Figures 1 to 4 are shown to explain one embodiment of the device of the present invention. Figure 1 is a block diagram showing the configuration of the device of the present invention, and Figure 2 is a hardware diagram of the device using a CPU. FIG. 3 is a diagram schematically showing the configuration, FIG. 3 is a diagram showing the operational processing procedure when using the hardware configuration shown in FIG. 2, and FIG. 4 is a schematic diagram explaining the operation of the device of the present invention. . 11... Monitoring device, 121, 122. ... Monitoring point sensor, 13... Alarm data input section, 14... Timer, 15... Mask data storage means, 16... Alarm rank determination means, 17... Alarm data output section, 18・
...W report output device.

Claims (4)

[Claims] (1) A supervisory control device that monitors a process includes a timer that generates a time signal, a mask data storage means that stores alarm mask data ranked for each unit time, and a state of at least one monitoring point. an alarm data input means for monitoring and inputting alarm data in the event of an abnormality; and when alarm data is input from the alarm data input means, a rank is determined according to the alarm occurrence time obtained from the timer, and a mask according to the rank. What is claimed is: 1. A monitoring and control device comprising: an alarm rank determining means for determining the presence or absence of an alarm output from data, and outputting an alarm according to the rank of the alarm generation time. (2) The monitoring control device according to claim 1, wherein the mask data storage means stores alarm mask data that is ranked for each unit time and corresponds to the number of monitoring points. (3) The alarm data input means converts the format according to the position of the monitoring point.

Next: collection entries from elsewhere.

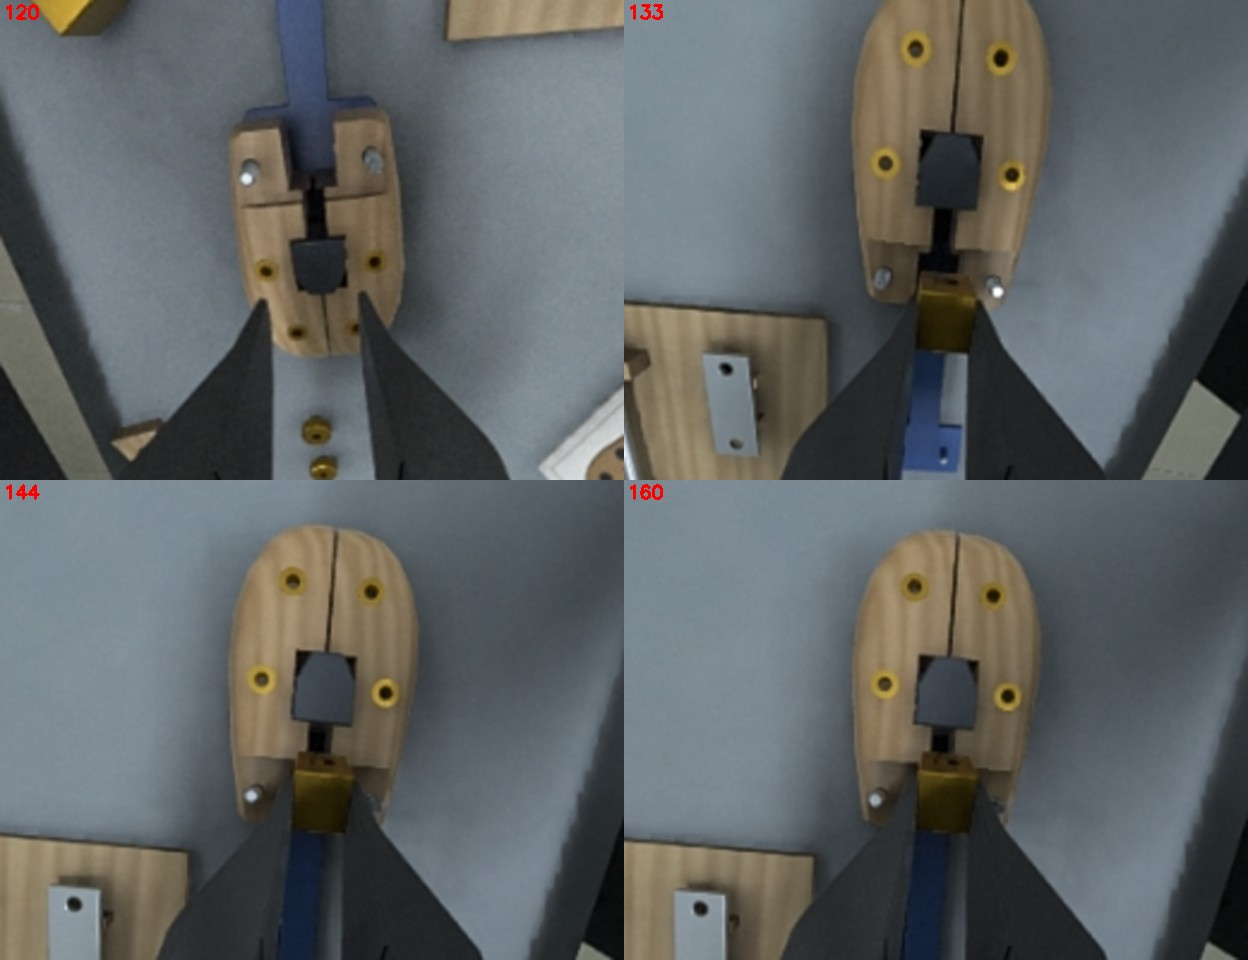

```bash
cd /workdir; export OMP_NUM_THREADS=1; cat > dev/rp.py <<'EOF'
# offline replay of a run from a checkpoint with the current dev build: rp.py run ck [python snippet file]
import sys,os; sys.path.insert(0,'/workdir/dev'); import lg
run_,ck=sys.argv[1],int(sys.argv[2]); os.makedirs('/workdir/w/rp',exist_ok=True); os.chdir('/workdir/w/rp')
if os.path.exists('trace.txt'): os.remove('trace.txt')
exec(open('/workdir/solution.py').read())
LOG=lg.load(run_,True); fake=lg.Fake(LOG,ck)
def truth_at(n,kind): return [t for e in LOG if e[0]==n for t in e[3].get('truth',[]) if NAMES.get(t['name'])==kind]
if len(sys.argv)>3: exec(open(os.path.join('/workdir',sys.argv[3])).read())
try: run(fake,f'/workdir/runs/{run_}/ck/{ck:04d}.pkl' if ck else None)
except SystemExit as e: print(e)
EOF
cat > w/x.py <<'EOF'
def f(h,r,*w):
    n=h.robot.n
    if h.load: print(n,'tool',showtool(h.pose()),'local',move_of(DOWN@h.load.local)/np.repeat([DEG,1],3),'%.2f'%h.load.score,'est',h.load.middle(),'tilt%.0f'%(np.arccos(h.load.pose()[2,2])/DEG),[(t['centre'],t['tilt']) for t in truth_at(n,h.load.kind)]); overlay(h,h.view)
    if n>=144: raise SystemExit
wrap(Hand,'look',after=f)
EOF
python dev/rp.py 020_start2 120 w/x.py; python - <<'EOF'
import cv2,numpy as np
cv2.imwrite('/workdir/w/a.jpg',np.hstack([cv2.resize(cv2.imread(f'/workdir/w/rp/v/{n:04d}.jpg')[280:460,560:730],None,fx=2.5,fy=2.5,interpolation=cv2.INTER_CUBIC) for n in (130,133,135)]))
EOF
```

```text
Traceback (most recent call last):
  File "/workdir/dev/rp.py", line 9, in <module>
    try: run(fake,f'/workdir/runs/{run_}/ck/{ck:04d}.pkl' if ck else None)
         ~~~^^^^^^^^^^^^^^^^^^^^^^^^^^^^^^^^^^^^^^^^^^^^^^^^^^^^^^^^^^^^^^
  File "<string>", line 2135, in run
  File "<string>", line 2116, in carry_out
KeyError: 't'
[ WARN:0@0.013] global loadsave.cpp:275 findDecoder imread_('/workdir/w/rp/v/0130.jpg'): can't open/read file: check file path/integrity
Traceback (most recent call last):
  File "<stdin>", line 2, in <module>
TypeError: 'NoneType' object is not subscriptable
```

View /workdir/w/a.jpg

The supervisory control device described in Section 1. (4) The alarm rank determining means includes a time reading means for determining the presence or absence of input of alarm data and, if there is input of alarm data, reading the alarm occurrence time from the timer, and a time reading means for reading the alarm occurrence time from the timer; a rank determining means for determining the rank based on the rank; and an alarm data output presence/absence determination for determining whether or not the alarm data is output based on the rank determined by the rank determining means and the contents of the mask data according to the rank and the alarm generation time. A monitoring and control device according to claim 1, comprising means.